A young, twenty-something wife and mother of three in my neighborhood lost her husband unexpectedly a few years ago. He died with no life insurance. It left the family financially devastated. She had to sell her house and move into her parent’s basement. A Go Fund Me account paid for her husband’s funeral.

I have another friend who lost her husband to a horrible illness when they were in their early forties. This couple had planned ahead and made sure they had the right amounts of the right kinds of insurance in place, including life insurance on the major breadwinner of the family–my friend’s husband. A year or so after he passed, I asked her how she was doing financially. She said her husband had taken care of her financially in death just as well as he had in life.

Life insurance is crucial for a specific portion of your life. Do not overlook this. There is more to losing a family member than the overwhelming grief of the loss itself. No one needs financial hardship heaped on top of that. And, it’s more than the cost of the funeral; the family loses the income that person contributed to the household. If that family has debts on top of the cost of maintaining a family, the problems are amplified, as they were for that young mom in my neighborhood.

Not everyone needs life insurance. Listen carefully here; if you have no debt, a lot of money in the bank, and no one depending on you for their financial support, you are probably alright to drop your coverage. Most of us DO NOT FIT THIS…YET. Every adult who does not fit that description needs life insurance. And if you don’t smoke and get it while you’re fairly young, it’s cheap. At least it should be.
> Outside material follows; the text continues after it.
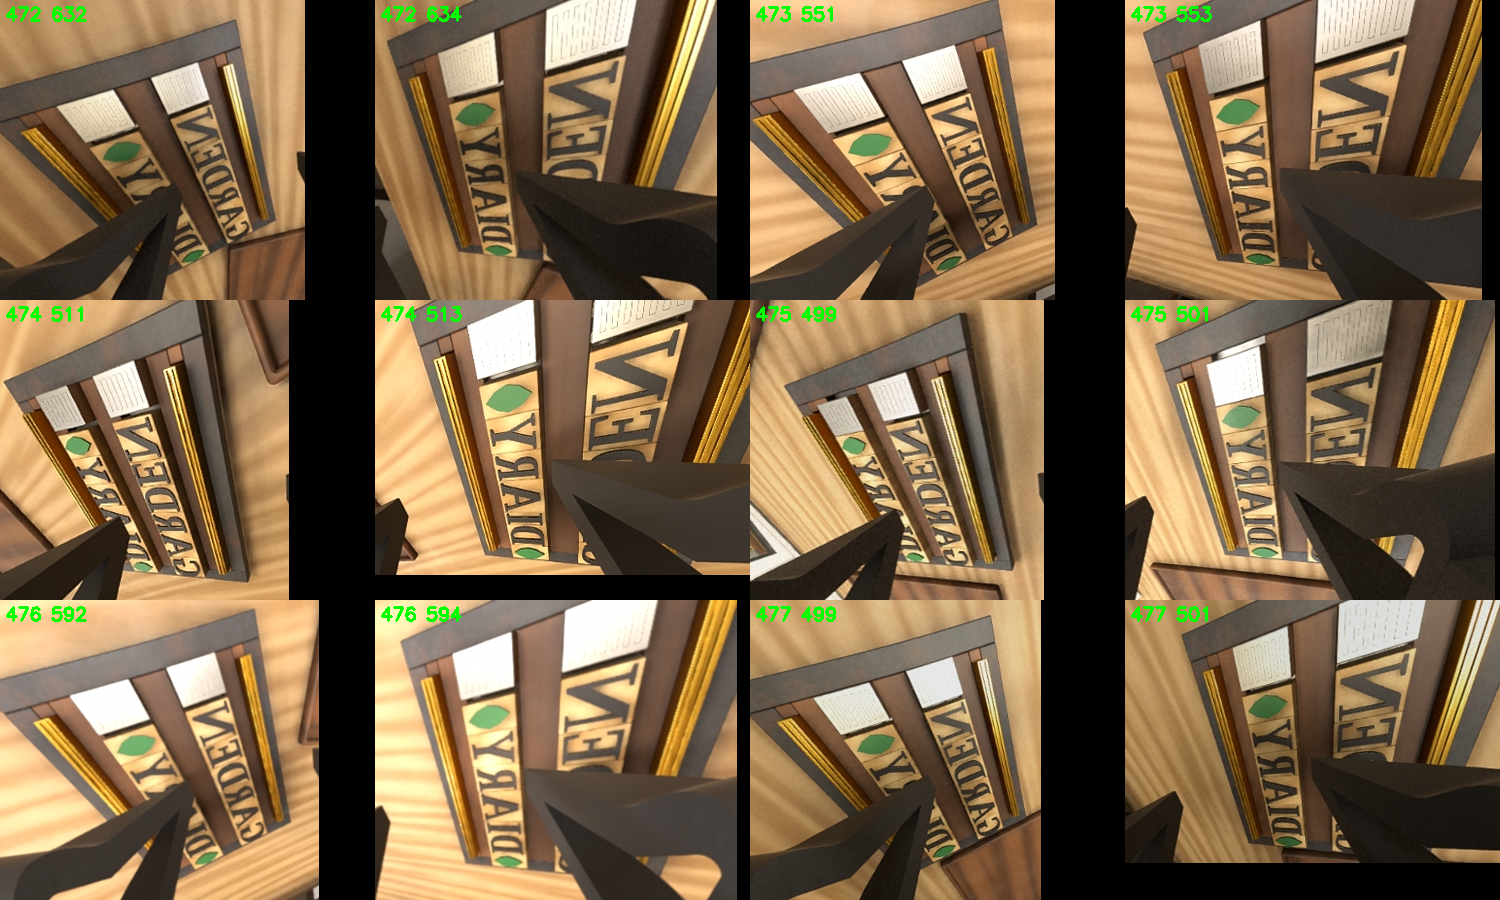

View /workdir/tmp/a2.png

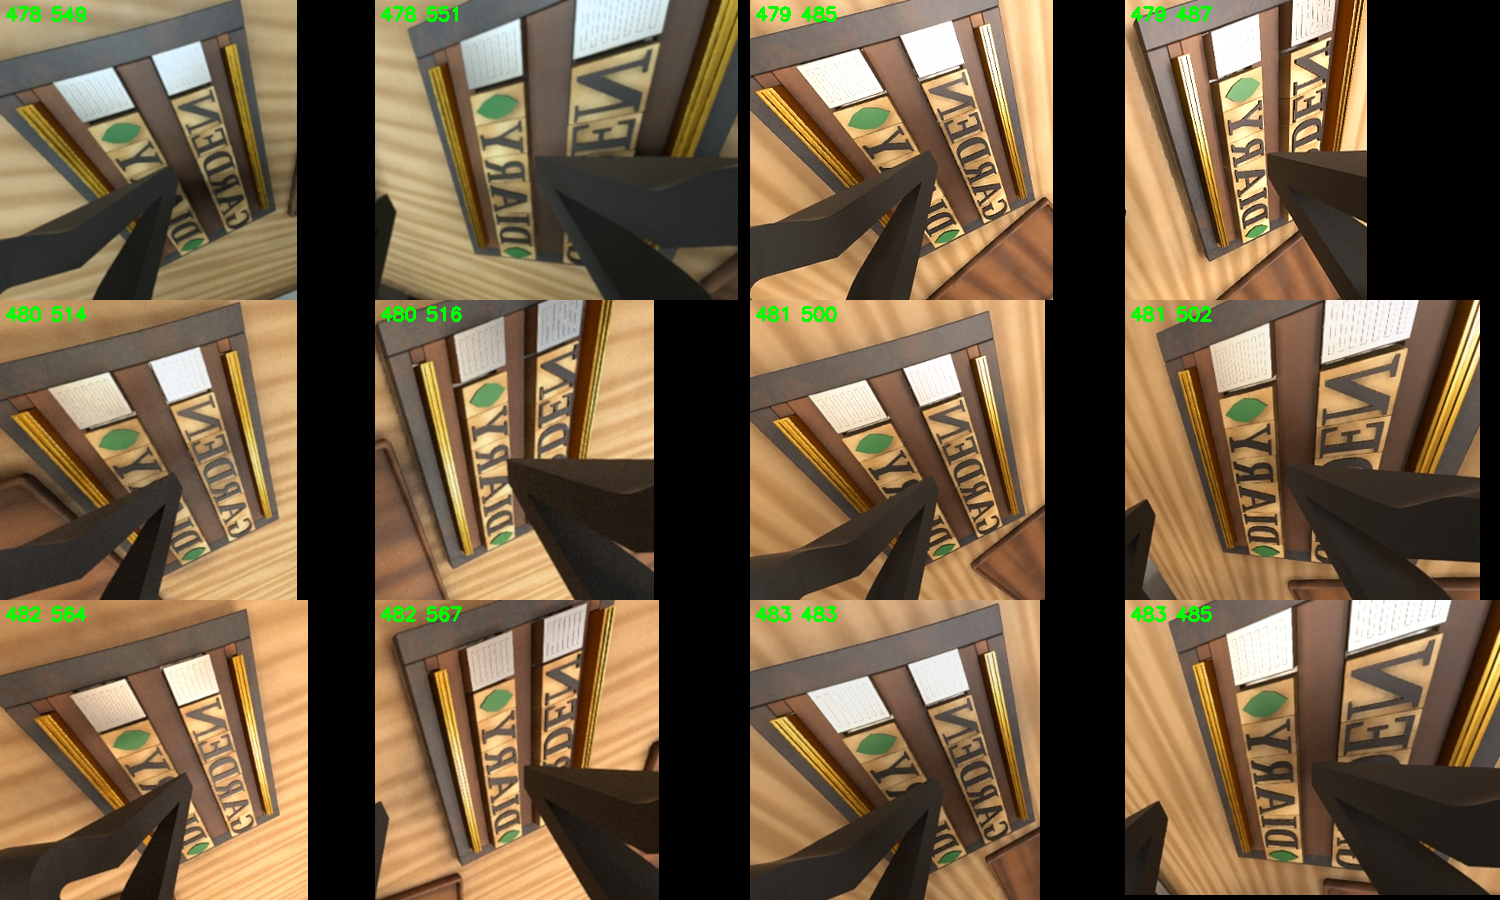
DO NOT BUY any life insurance that has a savings attached to it. These come in many forms, but we will talk about those later. Look for TERM LIFE INSURANCE–you only need it for a specific term, for instance, 20 years, and it’s not expensive for relatively healthy non-smokers. And to those of you who smoke, yesterday was a good day to quit for good. After you’ve been a non-smoker for a while, you can get those awesome non-smoking rates.
If you have one of these life insurance policies with cash attached, don’t run and cancel it until you have something else in place. How much should you get? About 10 times your annual income is a safe place to start unless you have an astronomical amount of debt.

There are not many people who are comfortable talking about finances or death, but that is why I’m here. Someone needs to have the hard conversations.